There have been many opinion and personal story blogs and articles about ‘transgender kids’ published over the last year in particular. On this page is a collection of articles from professionals and news reports which contain comments from professionals.
Medicine Must Do Better on Gender
Margaret McCartney, the British Medical Journal, March 2018
“Frequently, media narratives describing parents’ realisation that their child may be transgender occurs when the preschool child is interested in doing or wearing things outside society’s expectations. Yet playing with dolls and liking dresses doesn’t make children female, just as playing with trucks and liking mud doesn’t make them male.”
Most children and teens with gender dysphoria also have multiple other psychological issues
Alex Fradera, The British Psychological Society Research Digest, January 2018
“The possibility that disclosure of gender dysphoria may in some cases be driven by earlier psychological vulnerabilities and social problems seems likely to be greater than zero. This is a controversial idea among many online trans activists, but actually it isn’t among health practitioners, even those who espouse the gender affirmation philosophy, who recognise that some young gender identity referrals may be transiently mixed-up individuals.”
Misunderstanding a New Form of Gender Dysphoria
Lisa Marchiano, Quillette, October 2017
“Although not much is known at this time about ROGD, it appears likely that it may be a kind of social contagion in which young people – often teen girls – come to believe that they are transgender. Preliminary research indicates that young people who identify as trans “out of the blue” may have been influenced by social media sites that valorize being trans. In addition, researchers have observed a pattern of clusters of friends coming out together.”

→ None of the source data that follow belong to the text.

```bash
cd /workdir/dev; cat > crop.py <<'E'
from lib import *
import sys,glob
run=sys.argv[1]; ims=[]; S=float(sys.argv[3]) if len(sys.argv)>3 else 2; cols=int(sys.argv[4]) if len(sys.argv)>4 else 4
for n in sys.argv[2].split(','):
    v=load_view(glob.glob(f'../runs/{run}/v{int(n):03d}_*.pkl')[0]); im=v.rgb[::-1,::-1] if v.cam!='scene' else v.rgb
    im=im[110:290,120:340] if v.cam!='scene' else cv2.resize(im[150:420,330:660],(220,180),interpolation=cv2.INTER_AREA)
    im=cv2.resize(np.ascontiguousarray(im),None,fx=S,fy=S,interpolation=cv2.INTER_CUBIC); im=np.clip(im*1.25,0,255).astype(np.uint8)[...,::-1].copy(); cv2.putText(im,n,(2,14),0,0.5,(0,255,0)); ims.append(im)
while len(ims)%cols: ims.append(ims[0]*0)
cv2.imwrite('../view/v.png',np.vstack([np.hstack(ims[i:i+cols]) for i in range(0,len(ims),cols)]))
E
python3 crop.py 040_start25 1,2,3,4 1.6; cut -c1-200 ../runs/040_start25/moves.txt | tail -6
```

Outbreak: On Transgender Teens and Psychic Epidemics
Lisa Marchiano, Psychological Perspectives, October 2017
“Currently, we don’t have a good understanding of what causes someone to experience gender dysphoria, although it is likely that the etiology of dysphoria will prove to have complex biological, social, and psychological influences. Although scientists acknowledge how little we understand this condition, the mainstream media and the medical and psychiatric establishment have seized upon an easily digestible narrative that is based in the ideology of innate gender identity.”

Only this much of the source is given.